See also: Linking mass extinctions to the expansion and radiation of land plants, EurekaAlert 10 November 2022; Mass Extinctions May Have Been Driven by the Evolution of Tree Roots, SciTechDaily, 14 November 2022.

Centenary of the Milanković Theory

A letter in the latest issue of Nature Geoscience (Cvijanovic, I. et al. 2020. One hundred years of Milanković cycles, v. Nature Geoscience , v.13p. 524–525; DOI: 10.1038/s41561-020-0621-2) reveals the background to Milutin Milanković’s celebrated work on the astronomical  driver of climate cyclicity. Although a citizen of Serbia, he had been born at Dalj, a Serbian enclave, in what was Austro-Hungary. Just before the outbreak of World War I in 2014, he returned to his native village to honeymoon with his new bride. The assassination (29 June 2014) in Sarajevo of Archduke Franz Ferdinand by Bosnian-Serb nationalist Gavrilo Princip prompted Austro-Hungarian authorities to imprison Serbian nationals. Milanković was interned in a PoW camp. Fortunately, his wife and and a former Hungarian colleague managed to negotiate his release, on condition that he served his captivity, with a right to work but under police surveillance, in Budapest. It was under these testing conditions that he wrote his seminal Mathematical Theory of Heat Phenomena Produced by Solar Radiation; finished in 1917 but remaining unpublished until 1920 because of a shortage of paper during the war.

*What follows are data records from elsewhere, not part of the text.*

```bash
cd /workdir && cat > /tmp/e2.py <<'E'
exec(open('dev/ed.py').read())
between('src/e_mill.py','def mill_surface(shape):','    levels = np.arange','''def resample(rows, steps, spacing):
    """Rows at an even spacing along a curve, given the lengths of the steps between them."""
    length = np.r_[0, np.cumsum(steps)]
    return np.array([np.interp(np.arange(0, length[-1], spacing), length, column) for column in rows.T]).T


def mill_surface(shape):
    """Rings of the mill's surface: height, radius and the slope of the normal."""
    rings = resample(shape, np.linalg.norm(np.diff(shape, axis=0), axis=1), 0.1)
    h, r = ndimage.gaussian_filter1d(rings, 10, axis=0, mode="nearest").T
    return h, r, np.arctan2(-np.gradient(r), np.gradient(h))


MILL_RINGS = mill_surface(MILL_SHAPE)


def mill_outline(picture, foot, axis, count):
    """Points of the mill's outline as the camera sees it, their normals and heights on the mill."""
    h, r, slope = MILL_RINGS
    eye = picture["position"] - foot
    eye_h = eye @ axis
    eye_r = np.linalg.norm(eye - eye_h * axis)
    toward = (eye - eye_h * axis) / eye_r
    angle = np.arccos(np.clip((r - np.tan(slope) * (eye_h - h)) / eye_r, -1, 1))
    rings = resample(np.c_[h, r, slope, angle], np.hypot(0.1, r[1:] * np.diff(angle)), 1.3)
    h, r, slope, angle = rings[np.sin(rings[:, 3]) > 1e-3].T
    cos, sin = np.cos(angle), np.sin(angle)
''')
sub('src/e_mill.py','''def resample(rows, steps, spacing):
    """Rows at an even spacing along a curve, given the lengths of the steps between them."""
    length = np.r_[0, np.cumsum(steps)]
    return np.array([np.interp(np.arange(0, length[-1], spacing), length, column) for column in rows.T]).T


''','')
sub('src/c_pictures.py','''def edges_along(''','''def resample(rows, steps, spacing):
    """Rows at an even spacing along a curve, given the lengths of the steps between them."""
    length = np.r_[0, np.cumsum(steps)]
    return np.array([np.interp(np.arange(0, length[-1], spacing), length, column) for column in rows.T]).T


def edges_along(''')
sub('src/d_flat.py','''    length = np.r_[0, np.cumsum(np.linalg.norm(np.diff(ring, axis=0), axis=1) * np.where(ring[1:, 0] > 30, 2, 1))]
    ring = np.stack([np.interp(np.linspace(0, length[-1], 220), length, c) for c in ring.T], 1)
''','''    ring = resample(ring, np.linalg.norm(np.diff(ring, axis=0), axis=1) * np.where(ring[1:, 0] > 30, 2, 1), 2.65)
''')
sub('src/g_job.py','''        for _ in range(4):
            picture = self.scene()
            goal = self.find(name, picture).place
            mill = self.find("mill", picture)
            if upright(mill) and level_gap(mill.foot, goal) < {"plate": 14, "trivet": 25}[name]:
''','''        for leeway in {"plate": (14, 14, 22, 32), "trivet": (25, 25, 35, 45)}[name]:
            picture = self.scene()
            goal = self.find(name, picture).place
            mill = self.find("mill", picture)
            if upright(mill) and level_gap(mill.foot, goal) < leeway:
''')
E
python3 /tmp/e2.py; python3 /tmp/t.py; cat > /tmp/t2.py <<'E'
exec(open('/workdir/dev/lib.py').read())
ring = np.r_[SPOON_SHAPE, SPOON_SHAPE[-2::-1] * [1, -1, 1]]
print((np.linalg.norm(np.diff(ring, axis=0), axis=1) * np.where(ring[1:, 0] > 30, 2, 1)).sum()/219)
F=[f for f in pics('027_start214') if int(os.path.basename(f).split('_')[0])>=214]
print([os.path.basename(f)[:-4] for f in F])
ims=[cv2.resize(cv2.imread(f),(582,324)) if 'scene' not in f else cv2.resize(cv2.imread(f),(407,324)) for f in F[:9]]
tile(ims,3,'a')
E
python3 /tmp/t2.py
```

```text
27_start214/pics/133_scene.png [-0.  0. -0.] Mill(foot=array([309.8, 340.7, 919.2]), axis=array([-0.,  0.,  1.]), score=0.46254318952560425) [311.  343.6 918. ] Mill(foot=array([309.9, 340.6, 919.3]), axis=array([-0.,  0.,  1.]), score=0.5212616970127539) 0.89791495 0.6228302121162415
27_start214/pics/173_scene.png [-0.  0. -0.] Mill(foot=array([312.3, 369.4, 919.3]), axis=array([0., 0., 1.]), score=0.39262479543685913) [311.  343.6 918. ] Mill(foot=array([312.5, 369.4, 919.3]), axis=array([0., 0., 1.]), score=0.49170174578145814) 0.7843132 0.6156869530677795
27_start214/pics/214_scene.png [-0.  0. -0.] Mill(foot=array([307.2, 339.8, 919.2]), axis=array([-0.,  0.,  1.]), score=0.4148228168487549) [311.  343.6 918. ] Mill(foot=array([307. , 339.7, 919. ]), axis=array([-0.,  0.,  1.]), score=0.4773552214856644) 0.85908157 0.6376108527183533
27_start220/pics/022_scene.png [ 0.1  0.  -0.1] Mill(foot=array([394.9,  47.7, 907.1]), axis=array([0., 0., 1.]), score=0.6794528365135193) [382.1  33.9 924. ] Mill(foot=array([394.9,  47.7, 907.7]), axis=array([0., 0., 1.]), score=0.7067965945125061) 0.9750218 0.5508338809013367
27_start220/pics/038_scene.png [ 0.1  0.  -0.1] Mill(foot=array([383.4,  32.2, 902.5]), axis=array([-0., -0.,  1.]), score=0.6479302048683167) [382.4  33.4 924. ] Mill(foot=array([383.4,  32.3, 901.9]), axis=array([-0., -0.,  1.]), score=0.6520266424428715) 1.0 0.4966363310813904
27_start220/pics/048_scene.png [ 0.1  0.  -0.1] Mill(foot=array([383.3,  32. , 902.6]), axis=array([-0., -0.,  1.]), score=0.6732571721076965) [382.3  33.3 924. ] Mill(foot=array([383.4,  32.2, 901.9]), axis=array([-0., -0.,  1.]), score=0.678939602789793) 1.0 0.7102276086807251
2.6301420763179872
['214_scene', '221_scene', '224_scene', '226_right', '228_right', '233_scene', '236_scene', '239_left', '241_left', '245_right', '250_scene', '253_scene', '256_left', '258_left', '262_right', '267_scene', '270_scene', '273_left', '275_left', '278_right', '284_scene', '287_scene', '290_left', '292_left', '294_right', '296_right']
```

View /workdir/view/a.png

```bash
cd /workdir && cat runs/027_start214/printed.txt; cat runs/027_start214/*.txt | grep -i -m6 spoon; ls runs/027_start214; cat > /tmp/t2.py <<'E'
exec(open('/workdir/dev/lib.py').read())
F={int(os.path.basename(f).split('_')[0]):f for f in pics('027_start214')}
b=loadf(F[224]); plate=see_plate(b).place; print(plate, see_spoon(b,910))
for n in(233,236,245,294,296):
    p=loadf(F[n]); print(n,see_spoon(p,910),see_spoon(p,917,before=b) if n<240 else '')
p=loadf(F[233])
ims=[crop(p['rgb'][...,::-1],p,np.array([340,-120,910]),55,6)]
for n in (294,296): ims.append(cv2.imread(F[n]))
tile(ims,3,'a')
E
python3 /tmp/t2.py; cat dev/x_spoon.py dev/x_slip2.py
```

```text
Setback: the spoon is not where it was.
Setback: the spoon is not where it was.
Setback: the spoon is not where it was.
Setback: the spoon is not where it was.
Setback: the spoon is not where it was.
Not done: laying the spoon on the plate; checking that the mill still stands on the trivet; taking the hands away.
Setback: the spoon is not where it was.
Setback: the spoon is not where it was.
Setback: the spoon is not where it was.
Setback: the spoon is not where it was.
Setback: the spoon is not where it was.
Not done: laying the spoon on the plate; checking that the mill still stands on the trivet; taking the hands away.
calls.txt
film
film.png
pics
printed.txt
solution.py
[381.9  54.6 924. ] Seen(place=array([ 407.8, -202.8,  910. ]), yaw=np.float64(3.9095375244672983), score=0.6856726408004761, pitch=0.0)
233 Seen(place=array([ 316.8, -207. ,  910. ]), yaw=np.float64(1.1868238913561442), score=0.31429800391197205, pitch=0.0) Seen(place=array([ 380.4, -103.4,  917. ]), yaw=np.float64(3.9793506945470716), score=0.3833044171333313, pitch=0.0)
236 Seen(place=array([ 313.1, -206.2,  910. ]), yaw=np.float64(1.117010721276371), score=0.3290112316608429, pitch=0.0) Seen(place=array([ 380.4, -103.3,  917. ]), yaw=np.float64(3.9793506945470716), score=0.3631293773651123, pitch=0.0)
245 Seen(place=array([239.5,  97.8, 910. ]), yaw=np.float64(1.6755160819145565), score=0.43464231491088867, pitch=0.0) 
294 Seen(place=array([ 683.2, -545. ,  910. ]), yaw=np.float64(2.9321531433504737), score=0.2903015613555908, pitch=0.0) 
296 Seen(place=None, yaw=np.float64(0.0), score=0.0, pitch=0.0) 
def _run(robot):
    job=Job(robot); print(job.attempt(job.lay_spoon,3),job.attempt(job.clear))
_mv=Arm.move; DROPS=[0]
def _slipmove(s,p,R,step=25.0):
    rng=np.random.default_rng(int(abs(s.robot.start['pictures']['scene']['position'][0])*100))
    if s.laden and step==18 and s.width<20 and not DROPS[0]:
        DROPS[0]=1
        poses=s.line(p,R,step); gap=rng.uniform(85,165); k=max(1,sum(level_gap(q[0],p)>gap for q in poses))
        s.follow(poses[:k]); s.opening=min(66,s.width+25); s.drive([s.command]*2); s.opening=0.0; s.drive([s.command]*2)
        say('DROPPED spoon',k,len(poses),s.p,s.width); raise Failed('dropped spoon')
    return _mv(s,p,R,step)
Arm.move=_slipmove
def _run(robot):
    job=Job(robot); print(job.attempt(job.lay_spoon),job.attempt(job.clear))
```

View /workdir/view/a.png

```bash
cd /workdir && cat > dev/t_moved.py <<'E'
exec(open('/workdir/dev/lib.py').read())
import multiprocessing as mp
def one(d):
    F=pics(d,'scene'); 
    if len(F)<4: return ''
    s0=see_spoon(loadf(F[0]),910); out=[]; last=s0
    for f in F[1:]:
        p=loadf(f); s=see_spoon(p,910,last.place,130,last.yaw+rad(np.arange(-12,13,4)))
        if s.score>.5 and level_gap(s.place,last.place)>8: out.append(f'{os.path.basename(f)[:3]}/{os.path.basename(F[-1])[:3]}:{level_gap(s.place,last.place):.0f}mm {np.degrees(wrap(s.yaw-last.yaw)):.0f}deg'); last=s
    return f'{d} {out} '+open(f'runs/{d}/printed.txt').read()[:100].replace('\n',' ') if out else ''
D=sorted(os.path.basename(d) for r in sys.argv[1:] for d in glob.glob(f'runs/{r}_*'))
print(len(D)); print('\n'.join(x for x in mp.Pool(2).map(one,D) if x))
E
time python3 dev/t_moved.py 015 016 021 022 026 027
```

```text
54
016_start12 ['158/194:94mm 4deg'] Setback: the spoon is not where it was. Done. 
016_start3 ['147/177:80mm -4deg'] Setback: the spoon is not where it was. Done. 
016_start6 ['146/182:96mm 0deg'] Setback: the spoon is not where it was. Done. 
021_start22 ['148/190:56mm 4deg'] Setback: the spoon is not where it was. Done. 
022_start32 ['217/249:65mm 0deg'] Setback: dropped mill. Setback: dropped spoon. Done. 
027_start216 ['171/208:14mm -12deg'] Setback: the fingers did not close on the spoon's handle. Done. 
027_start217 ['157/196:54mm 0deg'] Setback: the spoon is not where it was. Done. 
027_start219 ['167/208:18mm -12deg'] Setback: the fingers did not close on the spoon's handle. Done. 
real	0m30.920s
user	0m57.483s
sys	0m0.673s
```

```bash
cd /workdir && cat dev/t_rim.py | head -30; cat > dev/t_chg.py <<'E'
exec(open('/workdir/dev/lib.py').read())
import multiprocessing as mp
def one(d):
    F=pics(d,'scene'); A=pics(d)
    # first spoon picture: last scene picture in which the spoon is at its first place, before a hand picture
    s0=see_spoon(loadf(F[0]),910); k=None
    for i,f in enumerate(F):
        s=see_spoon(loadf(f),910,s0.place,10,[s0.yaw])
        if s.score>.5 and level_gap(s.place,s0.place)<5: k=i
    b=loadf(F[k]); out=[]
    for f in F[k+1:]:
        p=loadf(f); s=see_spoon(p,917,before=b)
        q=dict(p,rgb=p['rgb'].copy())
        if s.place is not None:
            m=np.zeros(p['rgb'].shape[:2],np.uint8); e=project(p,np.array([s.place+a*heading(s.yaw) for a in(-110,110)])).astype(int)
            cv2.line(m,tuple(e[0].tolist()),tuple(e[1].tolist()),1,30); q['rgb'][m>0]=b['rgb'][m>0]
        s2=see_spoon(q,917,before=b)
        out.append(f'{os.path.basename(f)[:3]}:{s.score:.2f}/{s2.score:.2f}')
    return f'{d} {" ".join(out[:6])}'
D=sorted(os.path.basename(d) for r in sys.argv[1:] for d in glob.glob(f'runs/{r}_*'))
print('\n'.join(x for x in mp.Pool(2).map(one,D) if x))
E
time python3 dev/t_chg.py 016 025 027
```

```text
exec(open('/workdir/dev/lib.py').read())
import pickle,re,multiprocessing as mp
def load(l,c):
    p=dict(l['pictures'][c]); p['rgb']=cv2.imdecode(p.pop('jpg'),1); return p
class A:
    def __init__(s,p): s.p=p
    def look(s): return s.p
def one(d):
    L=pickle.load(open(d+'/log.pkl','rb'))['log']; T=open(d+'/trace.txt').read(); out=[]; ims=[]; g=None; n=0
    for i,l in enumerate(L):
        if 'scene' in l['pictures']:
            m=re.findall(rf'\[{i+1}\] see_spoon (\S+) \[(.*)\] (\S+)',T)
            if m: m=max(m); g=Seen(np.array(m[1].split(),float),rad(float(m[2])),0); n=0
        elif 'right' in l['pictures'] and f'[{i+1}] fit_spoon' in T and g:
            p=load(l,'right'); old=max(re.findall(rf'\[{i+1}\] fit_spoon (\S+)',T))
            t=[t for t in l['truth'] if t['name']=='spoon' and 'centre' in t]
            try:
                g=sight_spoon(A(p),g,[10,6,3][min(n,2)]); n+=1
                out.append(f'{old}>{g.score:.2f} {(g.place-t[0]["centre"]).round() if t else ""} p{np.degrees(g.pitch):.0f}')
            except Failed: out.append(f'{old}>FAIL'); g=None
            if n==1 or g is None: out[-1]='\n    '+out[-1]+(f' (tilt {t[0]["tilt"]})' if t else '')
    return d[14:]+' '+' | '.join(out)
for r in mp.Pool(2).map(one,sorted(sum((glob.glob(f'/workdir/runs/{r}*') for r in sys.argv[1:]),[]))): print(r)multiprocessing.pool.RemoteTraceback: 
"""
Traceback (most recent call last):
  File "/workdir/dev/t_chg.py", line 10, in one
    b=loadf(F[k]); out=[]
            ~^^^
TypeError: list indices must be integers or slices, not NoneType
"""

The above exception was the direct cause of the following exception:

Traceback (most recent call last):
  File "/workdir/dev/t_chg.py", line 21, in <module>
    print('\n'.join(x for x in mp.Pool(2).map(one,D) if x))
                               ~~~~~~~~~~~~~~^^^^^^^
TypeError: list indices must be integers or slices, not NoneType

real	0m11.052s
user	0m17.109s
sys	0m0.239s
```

Curiously, Milanković was a graduate in civil engineering — parallels here with Alfred Wegener of Pangaea fame, who was a meteorologist — and practised in Austria. Appointed to a professorship in Belgrade in 1909, he had to choose a field of research. To insulate himself from the rampant scientific competitiveness of that era, he chose a blend of mathematics and astronomy to address climate change. During his period as a political prisoner Milanković became the first to explain how the full set of cyclic variations in Earth’s orbit — eccentricity, obliquity and precession — caused distinct variations in incoming solar radiation at different latitudes and changed on multi-thousand-year timescales. The gist  of what might have lain behind the cyclicity of ice ages had first been proposed by Scottish scientist James Croll almost half a century earlier, but it was Milutin Milanković who, as it were, put the icing on the cake. What is properly known as the Milanković-Croll Theory triumphed in the late 1970s as the equivalent of plate tectonics in palaeoclimatology after Nicholas Shackleton and colleagues teased out the predicted astronomical signals from time series of oxygen isotope variations in marine-sediment cores.

Appropriately, while Milanković’s revoluitionary ideas lacked corroborating geological evidence, one of the first to spring to his support was that other resilient scientific ‘prophet’, Alfred Wegener. Neither of them lived to witness their vindication.